In keeping with a tradition of offering simpleton solutions to complex problems when talking to the commoners that goes back at least as far as Nancy Reagan telling teens to “just say no” to drugs, Ivanka (“Giggles”) Trump has launched the Find Something New campaign for the freshly jobless.
Step mommy Melania must be beaming in the seven languages she actually doesn’t speak at this notion. She, after all, came up with Be Best for her anti-bullying campaign launched after she realized she was married to the world’s biggest.
While naysayers have criticized Ivanka as “clueless,” “out of touch with reality” and “as insensitive as Marie Antoinette,” I believe they are being … too kind.
Jeepers, sis. Cozying up to a can of racist beans was bad enough but now Find Something New?
You first, please. I have previously suggested Ivanka pull a couple of late-night shifts at Waffle House and now’s the time. She can wear a cute nametag that says “Vonkie” and speak the sacred language of scattered and smothered, chunked and capped. I realize this is going to be a lot harder than prissing about and telling whatever young Stephen Miller clone who is trying to write her speeches to “just make me sound human” but it’s worth the effort!

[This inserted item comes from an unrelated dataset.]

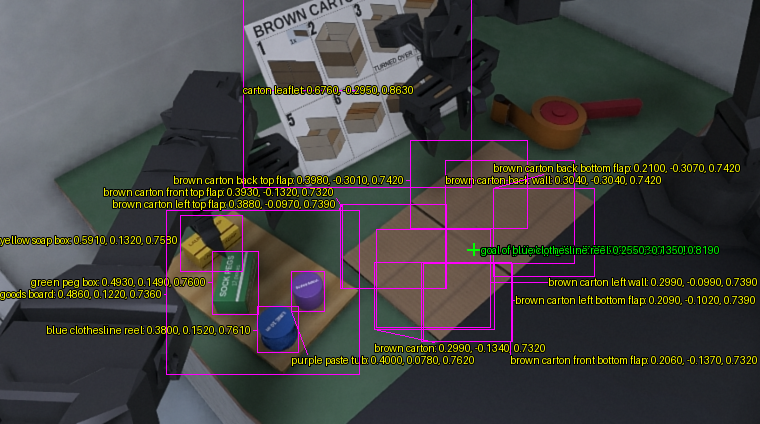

Rebranding is exhausting. Just ask Trump family friend Ghislane Maxwell who will most likely never get that chain of afterschool day camps for girls up and running now. Thoughts and prayers.
Find Something New. As a tattered nation hopes to do exactly that along about Jan. 20, 2021, perhaps Vonkie is onto something here. Just not in the way she intended: to placate millions of unemployed Americans who now also have to worry about being evicted or endangering their kids by sending them to school.
If you check out the website, as I did, you’ll find lots of skills assessment stuff, some dating back to 2005 because nothing says “I Care” like 15-year-old job advice. The news wasn’t all bad. To be fair, in the name of journalism– a field I highly respect and occasionally participate in– I completed a skills quiz that, in the words of that great American patriot Jethro Bodine, deduced I would excel in either brain surgery or streetcar conducting.
Well. It was almost that bad. After clicking on a few filters, eliminating jobs that required “physical strength” and “not being mostly sedentary,” the skills match indicated I’d make a good “poet.” Yeah. That’ll pay the bills with enough left over for cat food. For the poet.
One hiccup: I accidentally clicked on a quiz for kids and didn’t realize it until the final question: “What do you want to be when you grow up?” Grow up? Must I? Deal. Breaker.
There’s nothing wrong with getting training for a better job. The problem is when the advice comes from someone who, as the saying goes, was born on third base and thinks she hit a triple.
Celia Rivenbark is so starved for human interaction she gets irrationally excited when Microsoft Word says, “Welcome back!”